Stone is on her first mission aboard the Space Shuttle Explorer with veteran astronauts Matt Kowalski (George Clooney) and Shariff Dasari (Phaldut Sharma). It's not long before things go horribly awry in the form of a Russian missile strike on a defunct satellite, which triggers a recurring boogeyman: floating debris pierces everything in its path every 90 minutes. The cloud of debris is catastrophic, and it's not long before Stone is on her own doing her best to survive. But does she want to? Lurking in Stone's past is the death of her daughter due to an accident, and she has been sleepwalking through life up to this point. Kowalski (one of the few characters in Stone's literal universe) challenges her on this point.

And so begins a desperate struggle for Stone, alone and only partially trained, in the most hostile environment imaginable. She battles the triple threat of asphyxiation, hypothermia, and insanity. On the third point "Gravity" distinguishes itself from other films, led by Bullock's excellent acting as a woman under extreme pressure.

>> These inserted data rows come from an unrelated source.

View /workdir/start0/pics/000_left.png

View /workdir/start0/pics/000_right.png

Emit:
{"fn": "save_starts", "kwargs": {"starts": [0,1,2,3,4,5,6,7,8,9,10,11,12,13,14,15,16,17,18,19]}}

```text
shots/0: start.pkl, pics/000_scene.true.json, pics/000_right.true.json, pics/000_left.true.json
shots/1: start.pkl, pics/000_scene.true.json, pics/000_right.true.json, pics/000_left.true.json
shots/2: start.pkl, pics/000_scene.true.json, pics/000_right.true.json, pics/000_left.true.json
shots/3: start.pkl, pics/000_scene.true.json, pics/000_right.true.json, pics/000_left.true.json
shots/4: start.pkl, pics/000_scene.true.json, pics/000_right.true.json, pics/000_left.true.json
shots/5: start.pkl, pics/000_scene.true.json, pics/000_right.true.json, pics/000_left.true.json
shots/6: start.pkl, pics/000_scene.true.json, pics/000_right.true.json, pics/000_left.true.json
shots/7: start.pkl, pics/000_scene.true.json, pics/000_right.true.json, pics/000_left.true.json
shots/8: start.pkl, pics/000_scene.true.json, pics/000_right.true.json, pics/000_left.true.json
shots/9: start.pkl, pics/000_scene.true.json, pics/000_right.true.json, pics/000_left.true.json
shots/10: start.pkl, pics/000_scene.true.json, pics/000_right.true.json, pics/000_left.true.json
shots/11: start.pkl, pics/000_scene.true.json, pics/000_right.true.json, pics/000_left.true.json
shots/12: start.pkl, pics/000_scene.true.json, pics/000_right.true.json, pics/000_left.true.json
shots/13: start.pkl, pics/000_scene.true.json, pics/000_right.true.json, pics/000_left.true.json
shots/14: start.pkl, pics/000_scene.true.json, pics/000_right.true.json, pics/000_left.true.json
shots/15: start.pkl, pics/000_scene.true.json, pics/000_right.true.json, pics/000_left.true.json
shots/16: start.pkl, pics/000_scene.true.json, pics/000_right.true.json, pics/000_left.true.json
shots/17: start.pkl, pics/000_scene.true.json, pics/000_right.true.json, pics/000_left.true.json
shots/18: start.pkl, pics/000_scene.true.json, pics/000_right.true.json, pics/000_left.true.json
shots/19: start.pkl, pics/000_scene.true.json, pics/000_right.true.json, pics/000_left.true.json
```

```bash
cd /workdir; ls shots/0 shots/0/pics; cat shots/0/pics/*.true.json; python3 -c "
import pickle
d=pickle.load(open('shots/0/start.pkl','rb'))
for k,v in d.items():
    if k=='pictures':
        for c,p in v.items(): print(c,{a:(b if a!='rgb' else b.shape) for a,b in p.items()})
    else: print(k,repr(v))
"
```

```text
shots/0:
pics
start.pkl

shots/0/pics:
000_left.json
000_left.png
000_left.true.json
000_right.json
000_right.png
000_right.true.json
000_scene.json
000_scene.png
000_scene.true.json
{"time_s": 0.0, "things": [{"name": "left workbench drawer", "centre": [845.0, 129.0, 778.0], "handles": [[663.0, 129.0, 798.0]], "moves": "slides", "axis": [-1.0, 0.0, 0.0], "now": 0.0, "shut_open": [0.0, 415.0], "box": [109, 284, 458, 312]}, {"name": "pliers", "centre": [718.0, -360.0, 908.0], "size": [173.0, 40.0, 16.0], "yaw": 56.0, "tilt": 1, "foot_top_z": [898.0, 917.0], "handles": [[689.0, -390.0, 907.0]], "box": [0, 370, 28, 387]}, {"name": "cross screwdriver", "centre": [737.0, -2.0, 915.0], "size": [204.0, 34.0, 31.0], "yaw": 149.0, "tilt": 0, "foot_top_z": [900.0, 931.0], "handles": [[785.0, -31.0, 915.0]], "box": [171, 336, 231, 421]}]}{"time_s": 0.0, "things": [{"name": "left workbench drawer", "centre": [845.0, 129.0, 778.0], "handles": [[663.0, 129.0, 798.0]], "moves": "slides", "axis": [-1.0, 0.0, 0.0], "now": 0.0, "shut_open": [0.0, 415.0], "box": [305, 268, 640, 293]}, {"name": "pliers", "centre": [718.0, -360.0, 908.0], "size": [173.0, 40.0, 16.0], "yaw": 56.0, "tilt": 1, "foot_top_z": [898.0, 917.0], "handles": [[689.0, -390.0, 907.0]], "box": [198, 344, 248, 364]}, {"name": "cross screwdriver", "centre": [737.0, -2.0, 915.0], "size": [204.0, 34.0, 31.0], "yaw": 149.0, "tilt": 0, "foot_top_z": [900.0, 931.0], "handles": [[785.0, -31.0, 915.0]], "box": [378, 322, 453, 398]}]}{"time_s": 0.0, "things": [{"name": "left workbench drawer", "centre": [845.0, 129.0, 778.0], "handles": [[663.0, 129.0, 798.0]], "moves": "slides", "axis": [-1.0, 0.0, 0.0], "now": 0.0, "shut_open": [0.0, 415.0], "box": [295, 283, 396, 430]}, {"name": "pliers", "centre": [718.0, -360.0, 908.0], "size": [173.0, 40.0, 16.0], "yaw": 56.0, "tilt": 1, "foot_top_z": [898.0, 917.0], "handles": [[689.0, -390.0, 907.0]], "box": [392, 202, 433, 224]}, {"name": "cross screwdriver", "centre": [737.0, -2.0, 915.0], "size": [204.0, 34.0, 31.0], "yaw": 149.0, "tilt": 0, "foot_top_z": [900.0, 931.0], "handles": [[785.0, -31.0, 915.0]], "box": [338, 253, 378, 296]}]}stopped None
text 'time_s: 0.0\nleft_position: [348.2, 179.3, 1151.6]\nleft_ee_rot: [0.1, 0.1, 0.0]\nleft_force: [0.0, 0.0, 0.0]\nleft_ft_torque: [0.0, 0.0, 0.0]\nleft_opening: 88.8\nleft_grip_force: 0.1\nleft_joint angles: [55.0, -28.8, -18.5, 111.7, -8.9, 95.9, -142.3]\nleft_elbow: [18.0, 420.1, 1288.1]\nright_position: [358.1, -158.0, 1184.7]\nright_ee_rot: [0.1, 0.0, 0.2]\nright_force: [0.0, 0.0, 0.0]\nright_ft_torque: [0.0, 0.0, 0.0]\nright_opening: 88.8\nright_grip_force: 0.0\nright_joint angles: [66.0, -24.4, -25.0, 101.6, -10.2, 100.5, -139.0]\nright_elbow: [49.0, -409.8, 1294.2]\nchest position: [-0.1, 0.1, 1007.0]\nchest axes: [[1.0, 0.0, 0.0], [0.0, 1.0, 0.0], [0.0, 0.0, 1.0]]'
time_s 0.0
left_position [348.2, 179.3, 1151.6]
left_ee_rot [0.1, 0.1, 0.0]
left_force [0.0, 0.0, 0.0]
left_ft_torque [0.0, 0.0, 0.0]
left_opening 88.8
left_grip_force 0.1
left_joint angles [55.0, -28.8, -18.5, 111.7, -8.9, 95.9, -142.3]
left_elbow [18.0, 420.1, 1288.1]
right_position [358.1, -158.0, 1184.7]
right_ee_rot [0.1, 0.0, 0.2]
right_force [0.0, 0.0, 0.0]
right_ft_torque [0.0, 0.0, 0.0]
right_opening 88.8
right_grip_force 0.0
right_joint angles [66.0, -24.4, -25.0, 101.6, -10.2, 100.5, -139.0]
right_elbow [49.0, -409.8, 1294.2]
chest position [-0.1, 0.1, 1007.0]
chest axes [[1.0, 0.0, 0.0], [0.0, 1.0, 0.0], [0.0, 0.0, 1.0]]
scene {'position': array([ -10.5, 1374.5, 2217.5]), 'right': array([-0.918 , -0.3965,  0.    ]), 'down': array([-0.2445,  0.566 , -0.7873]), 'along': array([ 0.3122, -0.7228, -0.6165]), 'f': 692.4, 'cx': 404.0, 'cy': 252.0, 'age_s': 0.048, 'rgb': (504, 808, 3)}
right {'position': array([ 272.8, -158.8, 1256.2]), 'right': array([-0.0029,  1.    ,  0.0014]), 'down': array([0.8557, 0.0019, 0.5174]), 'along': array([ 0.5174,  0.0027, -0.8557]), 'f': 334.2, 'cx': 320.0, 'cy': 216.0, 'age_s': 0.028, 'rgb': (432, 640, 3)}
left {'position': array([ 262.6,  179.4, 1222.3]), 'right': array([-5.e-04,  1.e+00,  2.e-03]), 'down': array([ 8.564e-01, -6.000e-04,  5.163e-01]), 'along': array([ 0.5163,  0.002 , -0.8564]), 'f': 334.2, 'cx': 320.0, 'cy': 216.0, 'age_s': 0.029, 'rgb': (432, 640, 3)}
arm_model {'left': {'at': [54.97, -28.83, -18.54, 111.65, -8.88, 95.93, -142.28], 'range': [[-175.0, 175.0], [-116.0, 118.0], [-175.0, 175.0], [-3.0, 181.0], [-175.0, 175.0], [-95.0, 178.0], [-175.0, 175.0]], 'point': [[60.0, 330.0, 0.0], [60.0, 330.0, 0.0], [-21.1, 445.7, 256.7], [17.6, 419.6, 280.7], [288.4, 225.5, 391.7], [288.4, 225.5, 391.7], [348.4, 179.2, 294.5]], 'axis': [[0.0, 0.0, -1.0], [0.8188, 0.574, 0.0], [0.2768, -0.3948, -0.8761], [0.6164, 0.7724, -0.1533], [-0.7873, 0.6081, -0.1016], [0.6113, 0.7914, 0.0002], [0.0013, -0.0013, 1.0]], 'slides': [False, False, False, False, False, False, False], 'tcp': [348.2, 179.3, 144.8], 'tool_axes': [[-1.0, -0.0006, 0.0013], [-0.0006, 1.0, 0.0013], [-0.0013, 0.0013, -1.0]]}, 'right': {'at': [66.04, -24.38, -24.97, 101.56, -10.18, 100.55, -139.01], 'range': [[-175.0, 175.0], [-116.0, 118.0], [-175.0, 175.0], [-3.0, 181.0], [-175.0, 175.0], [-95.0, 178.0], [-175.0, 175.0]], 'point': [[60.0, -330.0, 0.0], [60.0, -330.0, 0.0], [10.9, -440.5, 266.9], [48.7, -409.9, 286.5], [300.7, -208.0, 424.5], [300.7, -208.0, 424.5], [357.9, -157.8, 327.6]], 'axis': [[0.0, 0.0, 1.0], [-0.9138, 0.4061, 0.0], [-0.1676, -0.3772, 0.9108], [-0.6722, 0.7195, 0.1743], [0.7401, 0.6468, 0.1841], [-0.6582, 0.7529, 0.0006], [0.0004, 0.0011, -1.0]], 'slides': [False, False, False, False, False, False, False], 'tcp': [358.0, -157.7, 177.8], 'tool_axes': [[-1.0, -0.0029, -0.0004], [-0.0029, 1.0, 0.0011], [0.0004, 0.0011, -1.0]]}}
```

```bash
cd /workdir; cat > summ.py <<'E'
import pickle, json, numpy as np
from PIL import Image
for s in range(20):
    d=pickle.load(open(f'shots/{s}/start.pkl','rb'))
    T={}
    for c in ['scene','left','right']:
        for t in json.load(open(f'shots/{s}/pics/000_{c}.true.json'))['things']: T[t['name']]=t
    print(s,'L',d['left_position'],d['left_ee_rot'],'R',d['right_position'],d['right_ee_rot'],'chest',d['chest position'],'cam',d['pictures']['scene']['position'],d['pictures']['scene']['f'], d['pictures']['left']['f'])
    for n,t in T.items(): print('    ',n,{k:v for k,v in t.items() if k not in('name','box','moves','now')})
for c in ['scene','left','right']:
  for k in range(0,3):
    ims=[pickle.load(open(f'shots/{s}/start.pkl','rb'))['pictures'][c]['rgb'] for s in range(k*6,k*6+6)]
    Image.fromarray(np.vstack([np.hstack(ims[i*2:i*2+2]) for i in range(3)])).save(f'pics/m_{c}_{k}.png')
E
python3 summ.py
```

Bullock (nearly 50, if you can believe it) is stripped to her core, both emotionally and physically, until there is nothing left. And then, like a babe, must struggle her way out of tight spaces and cramped airlocks in a battle to return home. Expertly shot and breathtakingly choreographed, "Gravity" is a thrilling spectacle in 3D. It's a heavy subject, but well worth the ride.